# The inverse of Laplace operator

Let $\Delta$ denote the Laplace operator in $\mathbb R^2$, and let $u_1$ and $u_2$ be two orthogonal eigenfunction of $-\Delta$, i.e., $-\Delta u_1=\alpha_1 u_1$ and $-\Delta u_2=\alpha_2 u_2$, where $\alpha_1$ and $\alpha_2$ are the corresponding eigenvalue. I am wondering do we have $$\Delta^{-1}(u_1+u_2)=\Delta^{-1}u_1+\Delta^{-1}u_2\tag 1$$ and if yes, how we proof it?
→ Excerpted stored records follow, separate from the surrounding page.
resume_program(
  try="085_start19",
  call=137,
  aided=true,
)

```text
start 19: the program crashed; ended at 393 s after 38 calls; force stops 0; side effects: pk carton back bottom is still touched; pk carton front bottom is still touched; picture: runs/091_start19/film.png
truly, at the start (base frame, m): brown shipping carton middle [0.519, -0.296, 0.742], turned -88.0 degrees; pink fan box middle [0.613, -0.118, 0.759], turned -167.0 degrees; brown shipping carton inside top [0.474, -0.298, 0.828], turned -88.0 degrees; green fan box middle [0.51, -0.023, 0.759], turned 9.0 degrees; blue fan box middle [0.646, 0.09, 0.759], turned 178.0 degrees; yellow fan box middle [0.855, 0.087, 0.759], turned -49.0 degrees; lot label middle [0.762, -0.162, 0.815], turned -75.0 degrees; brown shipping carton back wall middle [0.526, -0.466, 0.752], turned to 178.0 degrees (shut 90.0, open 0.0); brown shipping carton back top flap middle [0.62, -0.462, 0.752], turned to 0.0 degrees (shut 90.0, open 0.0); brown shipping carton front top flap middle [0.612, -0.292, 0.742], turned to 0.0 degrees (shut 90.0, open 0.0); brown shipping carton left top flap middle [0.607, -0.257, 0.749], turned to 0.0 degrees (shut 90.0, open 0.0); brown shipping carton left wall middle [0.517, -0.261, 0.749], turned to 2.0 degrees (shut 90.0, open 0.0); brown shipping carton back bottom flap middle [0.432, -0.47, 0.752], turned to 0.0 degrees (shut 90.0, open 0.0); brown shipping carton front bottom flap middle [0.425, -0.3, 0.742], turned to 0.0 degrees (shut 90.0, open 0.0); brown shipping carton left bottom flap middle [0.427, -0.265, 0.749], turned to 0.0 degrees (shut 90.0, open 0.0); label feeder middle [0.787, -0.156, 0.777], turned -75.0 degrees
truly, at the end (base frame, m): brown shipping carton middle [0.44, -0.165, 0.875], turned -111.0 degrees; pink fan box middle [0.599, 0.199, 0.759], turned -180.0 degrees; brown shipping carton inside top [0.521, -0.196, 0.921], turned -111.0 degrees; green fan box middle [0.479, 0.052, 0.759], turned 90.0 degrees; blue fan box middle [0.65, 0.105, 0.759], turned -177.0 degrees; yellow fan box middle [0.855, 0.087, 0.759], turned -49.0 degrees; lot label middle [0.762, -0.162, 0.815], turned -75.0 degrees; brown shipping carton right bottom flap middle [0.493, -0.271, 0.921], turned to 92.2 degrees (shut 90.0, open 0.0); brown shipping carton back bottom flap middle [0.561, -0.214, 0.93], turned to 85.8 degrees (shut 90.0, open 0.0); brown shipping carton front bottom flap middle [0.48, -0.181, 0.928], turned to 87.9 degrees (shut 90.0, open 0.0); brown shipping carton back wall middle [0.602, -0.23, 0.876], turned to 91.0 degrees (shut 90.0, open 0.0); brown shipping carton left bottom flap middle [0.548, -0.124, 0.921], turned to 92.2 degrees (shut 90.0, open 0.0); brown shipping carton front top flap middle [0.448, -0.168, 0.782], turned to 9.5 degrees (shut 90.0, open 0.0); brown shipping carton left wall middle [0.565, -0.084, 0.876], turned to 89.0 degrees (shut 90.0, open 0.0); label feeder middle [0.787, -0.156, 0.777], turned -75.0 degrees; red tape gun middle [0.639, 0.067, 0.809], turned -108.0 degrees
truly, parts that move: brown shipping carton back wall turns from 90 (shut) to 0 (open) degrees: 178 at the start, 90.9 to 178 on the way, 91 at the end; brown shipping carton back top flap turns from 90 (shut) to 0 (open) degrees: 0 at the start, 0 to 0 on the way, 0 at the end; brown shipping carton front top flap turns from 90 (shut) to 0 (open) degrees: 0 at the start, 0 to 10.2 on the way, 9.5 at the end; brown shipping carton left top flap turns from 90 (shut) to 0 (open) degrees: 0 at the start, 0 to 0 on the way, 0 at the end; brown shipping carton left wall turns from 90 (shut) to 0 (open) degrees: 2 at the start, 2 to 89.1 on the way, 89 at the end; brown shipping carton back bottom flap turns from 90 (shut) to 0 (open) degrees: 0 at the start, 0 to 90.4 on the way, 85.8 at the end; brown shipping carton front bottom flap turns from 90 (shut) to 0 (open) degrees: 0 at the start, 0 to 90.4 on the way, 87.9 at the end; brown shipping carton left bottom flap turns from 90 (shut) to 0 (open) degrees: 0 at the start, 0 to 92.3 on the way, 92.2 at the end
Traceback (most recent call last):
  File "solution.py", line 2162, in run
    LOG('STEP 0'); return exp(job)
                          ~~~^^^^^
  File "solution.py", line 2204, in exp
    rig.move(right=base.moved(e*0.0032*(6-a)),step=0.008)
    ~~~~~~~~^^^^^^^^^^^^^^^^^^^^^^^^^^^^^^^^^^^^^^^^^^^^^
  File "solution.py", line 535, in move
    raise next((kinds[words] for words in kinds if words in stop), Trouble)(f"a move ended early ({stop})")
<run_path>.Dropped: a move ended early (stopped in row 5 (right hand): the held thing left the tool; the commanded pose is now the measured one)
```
I know $(1)$ does not hold for general function, but I think it might work for orthogonal functions... PS: by orthogonal I mean $$\int u_1 u_2dx=0.$$ PPS: by $\Delta^{-1}$ I mean the inverse of Laplace operator, i.e., $\Delta^{-1}\Delta=I$

• The inverse operator is linear. If $\Delta \phi =u$, then $u=\int G\phi dS$ where $G$ is the Green's function. Aug 18, 2016 at 15:19
• @Dr.MV Any reference? Aug 18, 2016 at 15:21
• The inverse is not unique unless you specify more condition. For example $\Delta^{-1}(u_1 + u_2) = \Delta^{-1}u_1 + \Delta^{-1}u_2 + u_3$ is also a valid inverse where $u_3$ is any function satisifying $\Delta u_3 = 0$. Aug 18, 2016 at 15:36
• @Kibble Sure of course. I will define the boundary condition so that it will be clear. Aug 18, 2016 at 15:40

Note that if we have $\Delta \phi(x,y)=u(x,y)$, then
$$\phi(x,y)=\int_{\mathbb{R}^2} u(x',y')G(x,y|x',y')\,dx'\,dy' \tag 1$$
where $G(x,y|x',y')=\frac{1}{2\pi}\log\left(\sqrt{(x-x')^2+(y-y')^2}\right)$ is the "free-space" Green (or Green's) Function (SEE HERE).
Therefore, the inverse operator of the Laplacian is a linear operator and we assert that $\Delta^{-1}(u_1+u_2)=\Delta^{-1}(u_1)+\Delta^{-1}(u_2)$.